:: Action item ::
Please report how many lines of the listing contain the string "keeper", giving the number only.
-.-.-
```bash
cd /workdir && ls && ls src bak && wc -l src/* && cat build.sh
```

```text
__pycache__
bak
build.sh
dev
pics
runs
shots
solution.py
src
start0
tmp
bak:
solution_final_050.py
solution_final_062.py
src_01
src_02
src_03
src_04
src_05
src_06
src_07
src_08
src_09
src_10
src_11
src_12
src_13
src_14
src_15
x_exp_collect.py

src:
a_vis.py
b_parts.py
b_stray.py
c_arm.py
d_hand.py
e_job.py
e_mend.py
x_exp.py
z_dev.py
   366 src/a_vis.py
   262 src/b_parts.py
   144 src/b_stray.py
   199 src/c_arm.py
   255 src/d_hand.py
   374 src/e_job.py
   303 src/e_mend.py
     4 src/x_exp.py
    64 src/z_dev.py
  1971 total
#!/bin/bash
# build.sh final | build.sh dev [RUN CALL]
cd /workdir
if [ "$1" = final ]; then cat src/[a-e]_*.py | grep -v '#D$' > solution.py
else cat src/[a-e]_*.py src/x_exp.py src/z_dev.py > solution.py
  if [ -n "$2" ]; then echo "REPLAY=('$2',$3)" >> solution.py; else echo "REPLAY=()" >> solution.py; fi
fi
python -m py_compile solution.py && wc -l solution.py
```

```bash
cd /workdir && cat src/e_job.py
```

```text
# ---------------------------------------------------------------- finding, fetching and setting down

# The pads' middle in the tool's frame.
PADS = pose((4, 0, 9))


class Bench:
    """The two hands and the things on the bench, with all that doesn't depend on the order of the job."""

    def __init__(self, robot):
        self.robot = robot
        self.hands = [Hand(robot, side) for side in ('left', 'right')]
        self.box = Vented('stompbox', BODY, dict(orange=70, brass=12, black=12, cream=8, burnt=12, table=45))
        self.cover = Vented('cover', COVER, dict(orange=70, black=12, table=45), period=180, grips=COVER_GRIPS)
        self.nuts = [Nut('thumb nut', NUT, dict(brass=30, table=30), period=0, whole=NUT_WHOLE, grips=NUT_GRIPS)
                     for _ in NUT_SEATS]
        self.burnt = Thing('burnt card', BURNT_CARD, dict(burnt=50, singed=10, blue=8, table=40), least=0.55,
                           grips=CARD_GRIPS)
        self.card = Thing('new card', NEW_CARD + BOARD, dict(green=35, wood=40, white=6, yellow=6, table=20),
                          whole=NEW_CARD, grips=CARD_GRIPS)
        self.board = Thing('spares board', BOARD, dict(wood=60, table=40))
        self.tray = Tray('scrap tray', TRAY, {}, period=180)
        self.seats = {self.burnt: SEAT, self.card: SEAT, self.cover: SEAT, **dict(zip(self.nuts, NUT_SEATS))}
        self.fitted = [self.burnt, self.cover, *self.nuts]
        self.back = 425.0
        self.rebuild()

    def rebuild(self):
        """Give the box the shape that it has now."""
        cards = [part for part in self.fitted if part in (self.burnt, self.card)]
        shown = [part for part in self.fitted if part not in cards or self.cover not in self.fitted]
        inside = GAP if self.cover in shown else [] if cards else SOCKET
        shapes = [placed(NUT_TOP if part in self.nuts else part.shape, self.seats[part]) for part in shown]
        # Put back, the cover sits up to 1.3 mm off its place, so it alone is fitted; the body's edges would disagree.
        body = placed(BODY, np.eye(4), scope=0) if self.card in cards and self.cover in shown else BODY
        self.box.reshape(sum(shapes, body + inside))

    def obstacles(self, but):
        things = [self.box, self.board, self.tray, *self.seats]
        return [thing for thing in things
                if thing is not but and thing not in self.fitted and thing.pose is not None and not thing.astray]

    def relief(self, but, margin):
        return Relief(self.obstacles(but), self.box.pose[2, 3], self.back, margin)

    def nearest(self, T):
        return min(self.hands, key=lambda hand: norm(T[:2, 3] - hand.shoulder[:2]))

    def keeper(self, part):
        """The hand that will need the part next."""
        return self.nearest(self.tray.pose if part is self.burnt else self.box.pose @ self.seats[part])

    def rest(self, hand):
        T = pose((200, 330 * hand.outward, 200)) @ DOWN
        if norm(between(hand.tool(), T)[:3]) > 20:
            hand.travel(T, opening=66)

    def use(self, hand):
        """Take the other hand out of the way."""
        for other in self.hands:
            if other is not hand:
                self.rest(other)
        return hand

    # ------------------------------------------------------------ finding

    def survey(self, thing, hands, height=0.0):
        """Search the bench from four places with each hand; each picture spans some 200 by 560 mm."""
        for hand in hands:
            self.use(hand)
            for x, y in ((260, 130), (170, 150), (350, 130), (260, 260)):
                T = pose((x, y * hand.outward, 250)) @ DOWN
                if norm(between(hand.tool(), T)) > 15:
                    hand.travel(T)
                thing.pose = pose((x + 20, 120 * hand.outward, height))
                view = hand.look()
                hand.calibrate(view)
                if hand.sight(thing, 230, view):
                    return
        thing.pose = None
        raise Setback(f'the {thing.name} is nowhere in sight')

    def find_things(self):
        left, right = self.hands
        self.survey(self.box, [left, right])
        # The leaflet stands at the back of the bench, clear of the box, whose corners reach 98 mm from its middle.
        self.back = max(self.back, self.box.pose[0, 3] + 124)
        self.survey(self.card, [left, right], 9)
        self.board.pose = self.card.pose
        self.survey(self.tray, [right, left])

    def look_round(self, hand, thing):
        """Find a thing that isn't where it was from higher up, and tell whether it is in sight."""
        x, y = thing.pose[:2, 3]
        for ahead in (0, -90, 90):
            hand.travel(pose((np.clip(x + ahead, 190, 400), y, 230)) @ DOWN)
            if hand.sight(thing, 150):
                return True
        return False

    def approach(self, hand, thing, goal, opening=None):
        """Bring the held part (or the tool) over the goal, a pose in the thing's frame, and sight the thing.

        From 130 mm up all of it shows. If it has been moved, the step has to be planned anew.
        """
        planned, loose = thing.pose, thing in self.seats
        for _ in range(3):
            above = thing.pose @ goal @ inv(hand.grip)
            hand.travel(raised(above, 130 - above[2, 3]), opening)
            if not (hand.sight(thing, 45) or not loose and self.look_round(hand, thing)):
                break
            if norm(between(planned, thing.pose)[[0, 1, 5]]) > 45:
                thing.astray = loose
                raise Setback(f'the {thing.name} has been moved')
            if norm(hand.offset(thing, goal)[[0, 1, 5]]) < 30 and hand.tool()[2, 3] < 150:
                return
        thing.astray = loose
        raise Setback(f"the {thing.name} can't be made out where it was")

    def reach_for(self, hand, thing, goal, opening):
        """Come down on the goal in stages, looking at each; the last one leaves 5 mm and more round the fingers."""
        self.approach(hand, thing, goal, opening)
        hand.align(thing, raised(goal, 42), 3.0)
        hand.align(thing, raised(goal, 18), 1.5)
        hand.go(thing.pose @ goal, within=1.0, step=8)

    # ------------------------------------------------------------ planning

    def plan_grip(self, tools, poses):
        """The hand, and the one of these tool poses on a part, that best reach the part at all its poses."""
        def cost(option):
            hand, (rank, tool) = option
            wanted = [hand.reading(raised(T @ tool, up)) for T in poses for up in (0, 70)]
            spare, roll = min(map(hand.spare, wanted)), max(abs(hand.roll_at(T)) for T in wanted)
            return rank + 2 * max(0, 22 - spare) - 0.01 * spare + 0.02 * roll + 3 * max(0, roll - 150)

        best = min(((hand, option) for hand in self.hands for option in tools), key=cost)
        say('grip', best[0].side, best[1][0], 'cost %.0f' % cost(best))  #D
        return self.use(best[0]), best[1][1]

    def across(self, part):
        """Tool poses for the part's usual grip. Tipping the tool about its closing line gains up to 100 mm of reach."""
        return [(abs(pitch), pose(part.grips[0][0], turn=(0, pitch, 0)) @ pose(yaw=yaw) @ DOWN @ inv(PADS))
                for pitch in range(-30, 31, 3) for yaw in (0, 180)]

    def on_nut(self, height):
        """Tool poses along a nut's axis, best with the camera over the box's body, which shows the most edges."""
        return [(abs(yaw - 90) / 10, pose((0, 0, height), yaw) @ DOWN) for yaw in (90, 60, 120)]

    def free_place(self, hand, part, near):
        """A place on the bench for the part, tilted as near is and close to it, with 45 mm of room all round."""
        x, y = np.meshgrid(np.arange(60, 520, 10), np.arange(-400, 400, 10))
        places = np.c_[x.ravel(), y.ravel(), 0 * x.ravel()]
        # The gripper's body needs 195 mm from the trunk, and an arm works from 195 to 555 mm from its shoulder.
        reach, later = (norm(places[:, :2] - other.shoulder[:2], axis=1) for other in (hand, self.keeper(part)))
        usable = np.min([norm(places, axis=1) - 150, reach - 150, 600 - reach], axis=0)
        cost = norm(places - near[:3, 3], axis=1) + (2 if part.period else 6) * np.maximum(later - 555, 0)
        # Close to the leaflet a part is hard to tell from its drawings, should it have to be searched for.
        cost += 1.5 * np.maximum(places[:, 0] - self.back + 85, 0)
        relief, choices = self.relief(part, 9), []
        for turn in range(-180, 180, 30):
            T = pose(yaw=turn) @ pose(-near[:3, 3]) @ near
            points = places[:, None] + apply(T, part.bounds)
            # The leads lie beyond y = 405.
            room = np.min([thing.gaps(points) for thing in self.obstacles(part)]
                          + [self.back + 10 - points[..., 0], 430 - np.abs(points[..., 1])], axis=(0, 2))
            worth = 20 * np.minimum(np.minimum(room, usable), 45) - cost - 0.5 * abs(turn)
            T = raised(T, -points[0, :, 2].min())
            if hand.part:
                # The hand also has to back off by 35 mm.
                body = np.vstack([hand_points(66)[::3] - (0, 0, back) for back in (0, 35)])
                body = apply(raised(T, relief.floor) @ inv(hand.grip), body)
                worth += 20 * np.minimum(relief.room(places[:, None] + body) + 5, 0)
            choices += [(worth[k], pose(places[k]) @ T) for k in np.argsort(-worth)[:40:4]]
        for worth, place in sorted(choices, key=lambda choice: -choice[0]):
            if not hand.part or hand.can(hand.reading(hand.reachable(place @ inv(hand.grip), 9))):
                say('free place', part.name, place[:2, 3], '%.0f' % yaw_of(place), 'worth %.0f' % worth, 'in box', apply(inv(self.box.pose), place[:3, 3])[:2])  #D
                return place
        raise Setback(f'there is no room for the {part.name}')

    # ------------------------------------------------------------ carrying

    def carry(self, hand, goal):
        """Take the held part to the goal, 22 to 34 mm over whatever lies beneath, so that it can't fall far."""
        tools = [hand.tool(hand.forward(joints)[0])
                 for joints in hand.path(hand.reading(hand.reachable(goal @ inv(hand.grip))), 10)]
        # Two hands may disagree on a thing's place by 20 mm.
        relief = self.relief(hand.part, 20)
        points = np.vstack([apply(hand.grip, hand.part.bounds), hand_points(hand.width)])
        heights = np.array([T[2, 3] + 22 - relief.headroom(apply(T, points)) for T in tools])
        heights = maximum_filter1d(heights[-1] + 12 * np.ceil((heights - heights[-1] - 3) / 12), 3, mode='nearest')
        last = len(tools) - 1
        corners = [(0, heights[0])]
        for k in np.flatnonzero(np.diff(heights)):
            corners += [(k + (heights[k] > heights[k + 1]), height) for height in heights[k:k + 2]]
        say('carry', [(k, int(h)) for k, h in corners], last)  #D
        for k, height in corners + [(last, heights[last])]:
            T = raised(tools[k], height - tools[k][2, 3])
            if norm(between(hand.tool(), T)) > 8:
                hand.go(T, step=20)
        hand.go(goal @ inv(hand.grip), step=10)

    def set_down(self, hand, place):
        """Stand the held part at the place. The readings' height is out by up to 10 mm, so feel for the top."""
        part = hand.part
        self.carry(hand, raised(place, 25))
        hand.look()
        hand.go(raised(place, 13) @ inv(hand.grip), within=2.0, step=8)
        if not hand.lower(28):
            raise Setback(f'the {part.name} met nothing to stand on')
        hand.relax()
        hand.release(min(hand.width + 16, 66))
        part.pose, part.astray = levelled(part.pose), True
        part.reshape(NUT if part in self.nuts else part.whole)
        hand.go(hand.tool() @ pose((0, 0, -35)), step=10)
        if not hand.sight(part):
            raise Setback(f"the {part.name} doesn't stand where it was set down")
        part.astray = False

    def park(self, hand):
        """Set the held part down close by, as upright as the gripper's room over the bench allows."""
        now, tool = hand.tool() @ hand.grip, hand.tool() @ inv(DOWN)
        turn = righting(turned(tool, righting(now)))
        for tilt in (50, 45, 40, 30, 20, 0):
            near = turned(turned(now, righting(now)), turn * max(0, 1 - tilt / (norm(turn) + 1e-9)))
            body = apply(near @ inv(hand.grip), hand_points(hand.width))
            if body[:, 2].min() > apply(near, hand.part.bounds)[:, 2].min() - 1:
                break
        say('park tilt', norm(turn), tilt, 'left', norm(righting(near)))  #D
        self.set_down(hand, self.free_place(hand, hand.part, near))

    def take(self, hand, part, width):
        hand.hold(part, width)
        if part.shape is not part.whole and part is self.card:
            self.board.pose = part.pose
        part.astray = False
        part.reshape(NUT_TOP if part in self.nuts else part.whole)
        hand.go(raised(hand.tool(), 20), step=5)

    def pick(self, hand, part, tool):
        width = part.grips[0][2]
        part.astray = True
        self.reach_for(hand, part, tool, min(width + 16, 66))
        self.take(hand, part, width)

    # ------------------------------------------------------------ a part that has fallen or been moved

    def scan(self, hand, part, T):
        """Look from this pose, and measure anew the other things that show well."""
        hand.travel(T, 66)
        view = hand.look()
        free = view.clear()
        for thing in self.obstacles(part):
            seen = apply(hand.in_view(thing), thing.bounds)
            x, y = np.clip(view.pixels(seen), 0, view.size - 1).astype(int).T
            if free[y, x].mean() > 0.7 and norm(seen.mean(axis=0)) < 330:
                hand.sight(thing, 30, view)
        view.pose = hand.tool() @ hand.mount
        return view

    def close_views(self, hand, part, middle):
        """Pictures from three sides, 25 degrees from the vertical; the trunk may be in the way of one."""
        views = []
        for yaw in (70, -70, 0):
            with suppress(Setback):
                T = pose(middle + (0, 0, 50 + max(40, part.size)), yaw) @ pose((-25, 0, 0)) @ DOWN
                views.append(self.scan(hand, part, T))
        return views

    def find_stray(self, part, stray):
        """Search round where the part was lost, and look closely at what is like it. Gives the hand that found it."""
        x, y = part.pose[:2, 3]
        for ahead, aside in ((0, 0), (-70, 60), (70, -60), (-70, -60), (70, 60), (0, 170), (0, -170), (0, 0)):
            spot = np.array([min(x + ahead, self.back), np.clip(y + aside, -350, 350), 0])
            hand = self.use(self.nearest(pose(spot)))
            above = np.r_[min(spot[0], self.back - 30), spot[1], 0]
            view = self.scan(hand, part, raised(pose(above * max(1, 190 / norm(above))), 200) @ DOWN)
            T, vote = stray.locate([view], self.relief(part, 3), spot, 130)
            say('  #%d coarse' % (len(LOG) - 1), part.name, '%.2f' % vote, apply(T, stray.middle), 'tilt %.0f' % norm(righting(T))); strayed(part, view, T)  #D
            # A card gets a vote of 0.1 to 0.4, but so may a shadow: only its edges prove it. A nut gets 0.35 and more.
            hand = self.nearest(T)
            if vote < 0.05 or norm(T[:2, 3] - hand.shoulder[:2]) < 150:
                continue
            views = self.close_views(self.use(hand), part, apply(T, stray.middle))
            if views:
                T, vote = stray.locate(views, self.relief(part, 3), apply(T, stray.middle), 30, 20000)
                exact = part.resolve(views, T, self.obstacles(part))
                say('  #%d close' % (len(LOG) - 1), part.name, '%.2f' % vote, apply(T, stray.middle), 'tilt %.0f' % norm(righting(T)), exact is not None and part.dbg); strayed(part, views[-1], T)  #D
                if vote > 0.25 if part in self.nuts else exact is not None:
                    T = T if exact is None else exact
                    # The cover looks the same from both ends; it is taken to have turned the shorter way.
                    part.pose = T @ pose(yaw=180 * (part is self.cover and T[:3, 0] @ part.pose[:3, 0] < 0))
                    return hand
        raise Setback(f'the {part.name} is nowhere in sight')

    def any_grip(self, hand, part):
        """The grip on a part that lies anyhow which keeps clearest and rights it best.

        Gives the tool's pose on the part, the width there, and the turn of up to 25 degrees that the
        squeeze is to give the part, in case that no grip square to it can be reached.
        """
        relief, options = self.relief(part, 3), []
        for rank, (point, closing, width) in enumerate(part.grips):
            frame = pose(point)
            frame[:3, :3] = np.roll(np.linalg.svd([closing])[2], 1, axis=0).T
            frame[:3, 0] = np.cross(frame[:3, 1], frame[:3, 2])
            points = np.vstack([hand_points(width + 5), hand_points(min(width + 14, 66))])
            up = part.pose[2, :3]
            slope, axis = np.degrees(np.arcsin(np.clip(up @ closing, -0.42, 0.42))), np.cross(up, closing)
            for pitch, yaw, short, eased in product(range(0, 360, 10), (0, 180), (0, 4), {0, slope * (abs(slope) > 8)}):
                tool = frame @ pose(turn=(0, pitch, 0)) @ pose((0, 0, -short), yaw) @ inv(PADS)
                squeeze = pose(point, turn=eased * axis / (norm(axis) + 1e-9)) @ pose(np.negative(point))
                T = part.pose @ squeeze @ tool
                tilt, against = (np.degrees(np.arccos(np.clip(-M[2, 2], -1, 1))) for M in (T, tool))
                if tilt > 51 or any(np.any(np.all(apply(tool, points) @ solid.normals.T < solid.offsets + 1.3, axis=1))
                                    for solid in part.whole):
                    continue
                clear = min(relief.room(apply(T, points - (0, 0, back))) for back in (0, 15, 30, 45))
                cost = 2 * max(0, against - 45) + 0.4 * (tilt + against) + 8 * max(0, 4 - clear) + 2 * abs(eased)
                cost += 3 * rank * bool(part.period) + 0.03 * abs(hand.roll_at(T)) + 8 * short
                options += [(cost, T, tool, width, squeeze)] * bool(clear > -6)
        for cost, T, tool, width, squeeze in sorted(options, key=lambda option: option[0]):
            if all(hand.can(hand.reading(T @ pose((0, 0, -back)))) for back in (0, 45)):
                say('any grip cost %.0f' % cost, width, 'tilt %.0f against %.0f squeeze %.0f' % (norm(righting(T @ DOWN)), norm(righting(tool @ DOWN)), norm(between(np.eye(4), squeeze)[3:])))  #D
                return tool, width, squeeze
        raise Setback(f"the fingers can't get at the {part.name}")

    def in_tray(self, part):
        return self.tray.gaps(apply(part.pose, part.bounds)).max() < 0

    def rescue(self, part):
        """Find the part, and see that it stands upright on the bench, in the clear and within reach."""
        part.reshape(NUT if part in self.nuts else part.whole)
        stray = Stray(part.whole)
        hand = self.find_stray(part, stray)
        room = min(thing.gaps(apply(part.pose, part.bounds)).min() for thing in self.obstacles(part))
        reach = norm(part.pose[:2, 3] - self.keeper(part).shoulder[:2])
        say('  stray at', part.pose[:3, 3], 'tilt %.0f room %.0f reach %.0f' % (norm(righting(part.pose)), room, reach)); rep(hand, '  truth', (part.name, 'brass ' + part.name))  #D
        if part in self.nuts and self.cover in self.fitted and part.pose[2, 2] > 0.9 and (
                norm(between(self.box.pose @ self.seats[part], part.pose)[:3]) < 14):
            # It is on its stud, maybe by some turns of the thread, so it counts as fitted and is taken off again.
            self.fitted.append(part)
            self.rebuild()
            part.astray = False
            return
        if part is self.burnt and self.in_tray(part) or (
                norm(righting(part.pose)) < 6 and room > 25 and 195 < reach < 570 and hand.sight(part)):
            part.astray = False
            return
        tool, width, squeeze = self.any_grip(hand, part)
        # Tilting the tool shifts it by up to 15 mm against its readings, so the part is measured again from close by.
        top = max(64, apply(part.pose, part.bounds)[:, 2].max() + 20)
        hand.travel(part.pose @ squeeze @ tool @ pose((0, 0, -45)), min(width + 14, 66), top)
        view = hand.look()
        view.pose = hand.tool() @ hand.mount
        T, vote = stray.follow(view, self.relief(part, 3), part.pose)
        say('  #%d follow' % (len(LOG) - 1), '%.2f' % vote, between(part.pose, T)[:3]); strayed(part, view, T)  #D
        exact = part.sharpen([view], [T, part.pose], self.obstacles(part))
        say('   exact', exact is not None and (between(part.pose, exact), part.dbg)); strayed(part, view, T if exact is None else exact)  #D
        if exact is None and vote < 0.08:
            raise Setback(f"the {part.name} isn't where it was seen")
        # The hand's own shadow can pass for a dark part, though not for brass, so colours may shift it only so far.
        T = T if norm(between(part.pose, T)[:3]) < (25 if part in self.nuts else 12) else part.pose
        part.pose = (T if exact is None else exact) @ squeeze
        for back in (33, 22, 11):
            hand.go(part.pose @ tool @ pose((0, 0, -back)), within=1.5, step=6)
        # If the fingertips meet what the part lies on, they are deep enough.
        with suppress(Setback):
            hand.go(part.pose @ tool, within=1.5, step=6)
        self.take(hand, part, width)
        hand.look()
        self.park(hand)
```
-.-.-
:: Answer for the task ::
3